Après la descente dijonnaise, Benjamin Corgnet reste en L 1 et passe une saison à Lorient. Avant de filer à Saint-Étienne en 2013. Mais cet épisode dijonnais, s’il n’a duré que deux années, a profondément marqué le joueur.

« Ça me fait toujours plaisir de retourner là-bas, précise le numéro “10”. Je connais tout le staff et notamment Olivier Dall’Oglio (actuel entraîner, ndlr) , qui était adjoint à l’époque. J’ai aussi gardé des contacts avec certains joueurs comme Baptiste Reynet ou Cédric Varrault. Et je connais aussi pas mal de jeunes. »

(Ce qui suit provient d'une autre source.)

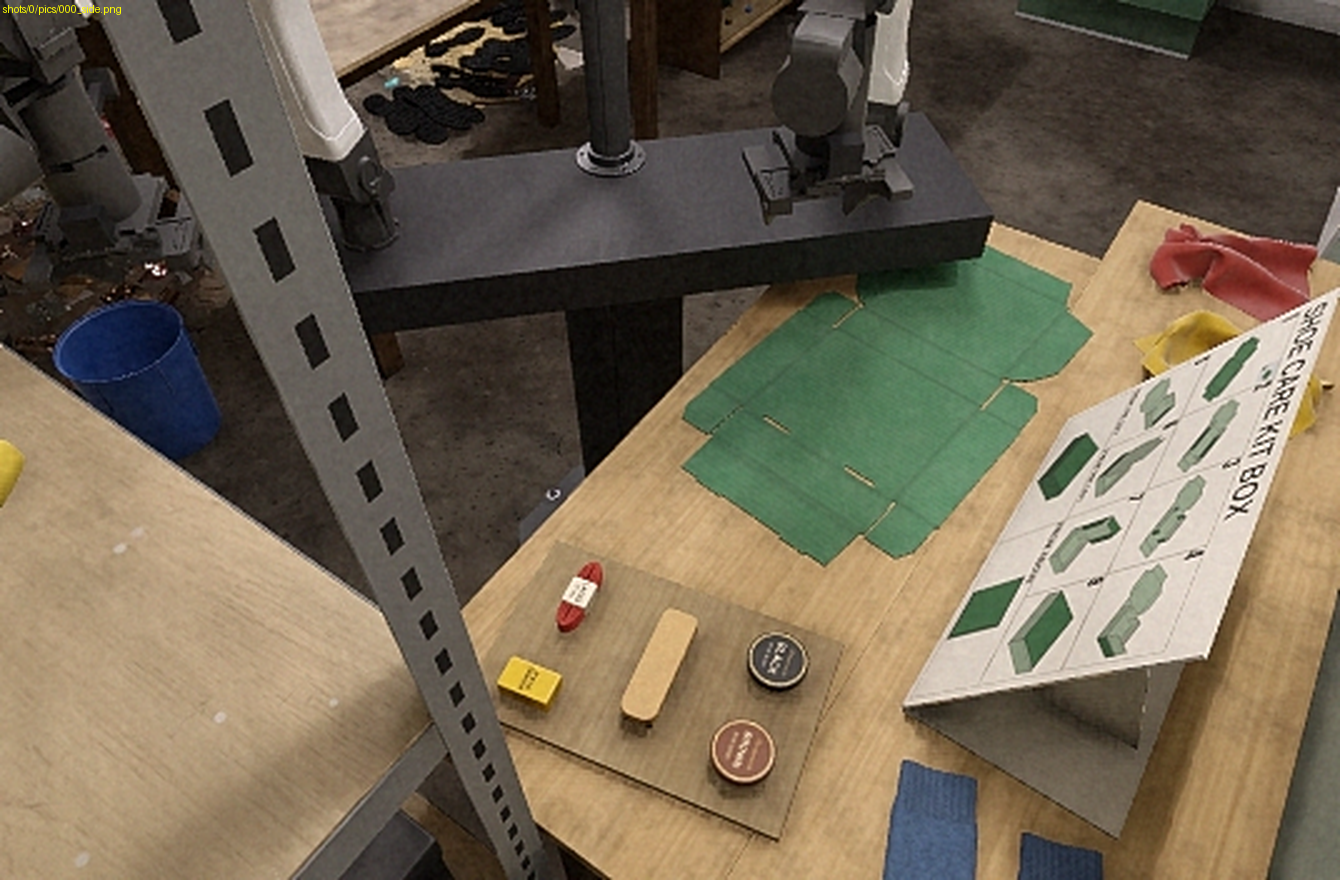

Ce déplacement en Côte-d’Or sera donc un peu particulier pour Benjamin Corgnet. « J’y suis déjà retourné depuis, avec Saint-Étienne, mais c’est toujours un plaisir d’aller là-bas. J’y ai vécu de bons moments, de bons matches, j’ai eu mon premier enfant à Dijon… Forcément, ça fait quelque chose de repenser à tous ces bons souvenirs », raconte le milieu strasbourgeois.

« Et puis je crois que j’ai laissé une bonne image. En tout cas, les supporteurs m’applaudissent en général », ajoute-t-il, malicieux.

Reste qu’après les retrouvailles et embrassades avec les anciens, il y aura tout de même un match à jouer. Et pas n’importe lequel, puisque Dijon fait partie des “petites” équipes face auxquelles le Racing doit prendre des points pour décrocher son maintien.

« Dijon dispute notre championnat. Ce sera un match important à bien négocier », conclut le milieu.